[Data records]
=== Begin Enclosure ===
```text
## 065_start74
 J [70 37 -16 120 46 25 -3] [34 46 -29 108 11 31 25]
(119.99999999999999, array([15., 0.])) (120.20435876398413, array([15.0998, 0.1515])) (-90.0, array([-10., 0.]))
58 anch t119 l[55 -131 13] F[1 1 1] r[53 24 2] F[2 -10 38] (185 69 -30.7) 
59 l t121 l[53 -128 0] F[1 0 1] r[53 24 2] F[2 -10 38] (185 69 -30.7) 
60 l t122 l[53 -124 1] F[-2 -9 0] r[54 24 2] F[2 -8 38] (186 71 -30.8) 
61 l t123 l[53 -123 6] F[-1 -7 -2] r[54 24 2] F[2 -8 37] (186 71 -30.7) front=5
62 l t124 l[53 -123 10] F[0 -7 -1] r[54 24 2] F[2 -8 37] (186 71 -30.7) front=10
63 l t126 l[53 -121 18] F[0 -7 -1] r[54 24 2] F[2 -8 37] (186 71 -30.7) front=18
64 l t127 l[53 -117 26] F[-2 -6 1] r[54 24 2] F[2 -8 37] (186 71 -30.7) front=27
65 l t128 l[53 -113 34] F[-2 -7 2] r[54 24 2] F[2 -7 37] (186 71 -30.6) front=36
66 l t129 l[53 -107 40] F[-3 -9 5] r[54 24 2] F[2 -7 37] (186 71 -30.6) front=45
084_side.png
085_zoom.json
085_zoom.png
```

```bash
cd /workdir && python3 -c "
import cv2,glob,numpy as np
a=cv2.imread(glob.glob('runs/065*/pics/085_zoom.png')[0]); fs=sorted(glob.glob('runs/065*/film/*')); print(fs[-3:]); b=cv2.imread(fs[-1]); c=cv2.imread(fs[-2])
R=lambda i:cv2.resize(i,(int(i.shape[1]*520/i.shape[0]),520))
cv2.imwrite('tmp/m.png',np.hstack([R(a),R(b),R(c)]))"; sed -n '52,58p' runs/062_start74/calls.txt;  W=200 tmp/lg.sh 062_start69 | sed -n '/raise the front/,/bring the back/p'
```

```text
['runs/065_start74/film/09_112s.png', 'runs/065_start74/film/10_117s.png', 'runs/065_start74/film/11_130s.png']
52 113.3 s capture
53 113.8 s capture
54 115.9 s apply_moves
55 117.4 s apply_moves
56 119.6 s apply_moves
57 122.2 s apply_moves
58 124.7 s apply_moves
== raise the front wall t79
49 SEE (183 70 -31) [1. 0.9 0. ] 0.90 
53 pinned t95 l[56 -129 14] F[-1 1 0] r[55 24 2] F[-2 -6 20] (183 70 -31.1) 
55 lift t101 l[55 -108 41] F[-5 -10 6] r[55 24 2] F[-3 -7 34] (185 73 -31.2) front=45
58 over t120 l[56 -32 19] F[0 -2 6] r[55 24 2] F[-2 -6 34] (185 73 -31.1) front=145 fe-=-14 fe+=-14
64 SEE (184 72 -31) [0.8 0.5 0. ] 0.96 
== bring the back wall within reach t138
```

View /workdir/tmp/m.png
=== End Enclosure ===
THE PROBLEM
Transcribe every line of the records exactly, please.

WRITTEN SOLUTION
```text
## 065_start74
 J [70 37 -16 120 46 25 -3] [34 46 -29 108 11 31 25]
(119.99999999999999, array([15., 0.])) (120.20435876398413, array([15.0998, 0.1515])) (-90.0, array([-10., 0.]))
58 anch t119 l[55 -131 13] F[1 1 1] r[53 24 2] F[2 -10 38] (185 69 -30.7) 
59 l t121 l[53 -128 0] F[1 0 1] r[53 24 2] F[2 -10 38] (185 69 -30.7) 
60 l t122 l[53 -124 1] F[-2 -9 0] r[54 24 2] F[2 -8 38] (186 71 -30.8) 
61 l t123 l[53 -123 6] F[-1 -7 -2] r[54 24 2] F[2 -8 37] (186 71 -30.7) front=5
62 l t124 l[53 -123 10] F[0 -7 -1] r[54 24 2] F[2 -8 37] (186 71 -30.7) front=10
63 l t126 l[53 -121 18] F[0 -7 -1] r[54 24 2] F[2 -8 37] (186 71 -30.7) front=18
64 l t127 l[53 -117 26] F[-2 -6 1] r[54 24 2] F[2 -8 37] (186 71 -30.7) front=27
65 l t128 l[53 -113 34] F[-2 -7 2] r[54 24 2] F[2 -7 37] (186 71 -30.6) front=36
66 l t129 l[53 -107 40] F[-3 -9 5] r[54 24 2] F[2 -7 37] (186 71 -30.6) front=45
084_side.png
085_zoom.json
085_zoom.png
```

```bash
cd /workdir && python3 -c "
import cv2,glob,numpy as np
a=cv2.imread(glob.glob('runs/065*/pics/085_zoom.png')[0]); fs=sorted(glob.glob('runs/065*/film/*')); print(fs[-3:]); b=cv2.imread(fs[-1]); c=cv2.imread(fs[-2])
R=lambda i:cv2.resize(i,(int(i.shape[1]*520/i.shape[0]),520))
cv2.imwrite('tmp/m.png',np.hstack([R(a),R(b),R(c)]))"; sed -n '52,58p' runs/062_start74/calls.txt;  W=200 tmp/lg.sh 062_start69 | sed -n '/raise the front/,/bring the back/p'
```

```text
['runs/065_start74/film/09_112s.png', 'runs/065_start74/film/10_117s.png', 'runs/065_start74/film/11_130s.png']
52 113.3 s capture
53 113.8 s capture
54 115.9 s apply_moves
55 117.4 s apply_moves
56 119.6 s apply_moves
57 122.2 s apply_moves
58 124.7 s apply_moves
== raise the front wall t79
49 SEE (183 70 -31) [1. 0.9 0. ] 0.90 
53 pinned t95 l[56 -129 14] F[-1 1 0] r[55 24 2] F[-2 -6 20] (183 70 -31.1) 
55 lift t101 l[55 -108 41] F[-5 -10 6] r[55 24 2] F[-3 -7 34] (185 73 -31.2) front=45
58 over t120 l[56 -32 19] F[0 -2 6] r[55 24 2] F[-2 -6 34] (185 73 -31.1) front=145 fe-=-14 fe+=-14
64 SEE (184 72 -31) [0.8 0.5 0. ] 0.96 
== bring the back wall within reach t138
```

View /workdir/tmp/m.png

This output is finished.